Ellie was not in the water. She was no longer on the beach. In the space of minutes she had been taken. A sexual predator, the police told him. He was known to be in the area. A repeat offender.
“No way,” Marco remembered himself saying as the horror of what might have happened to Ellie took hold of him.
“I’ll kill him if he’s hurt her!”
he’d yelled. He’d even, later, found out where and how to buy a gun. It was tucked in his belt when the police called his father to say they had found Ellie’s body, and Marco immediately went in search of the man.
The cops got there first, shot the predator before Marco even knew where he was. But never in his life would he forget the primitive urge for revenge; an eye for an eye, a life for a life. And he would never forget Ellie, whose childish sweet voice he could still hear in his head, even though he was sitting under the old olive tree in Costas’s bar, smelling the sweetness of jasmine and the aroma of roasting meat and the salt lick of the sea, viewing its blueness that was so unlike the gray Atlantic where her abused body had been found.
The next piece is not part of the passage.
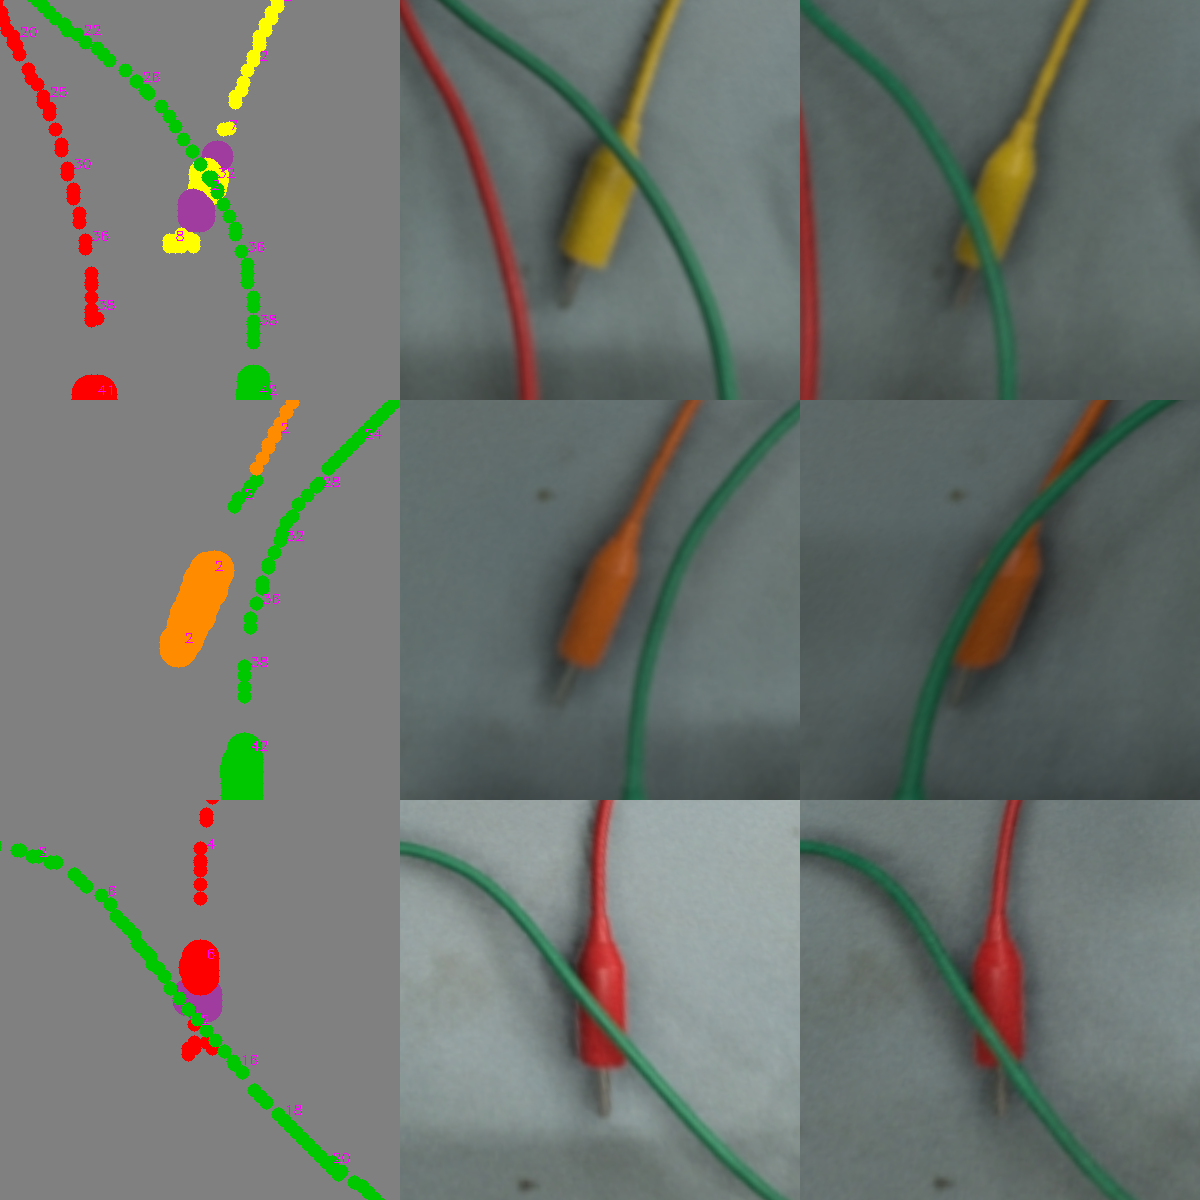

It was the reason, he supposed now, that he was so concerned about the red-haired girl in the blue dress. What had happened to her was not so far from what had happened to his sister. It made it that much more urgent to find out.
From his seat in the bar, he saw a boat approaching. It was the
Zeus
. He’d heard a rumor that its captain had rescued a half-drowned girl. He was in the Jeep in a flash.
The tires screeched as Marco swung to a stop on the jetty. He was out and running toward the black gulet, Em yapping alongside him, casting a wary eye at the water. As the boat edged to the mooring Marco saw the man in a gold-braided captain’s hat throwing a fender over the side. A young T-shirted man was at the helm.
He hailed the captain, said he needed to speak with him. “About a young woman,” he called as the gangplank was lowered, “a half-drowned woman you rescued.”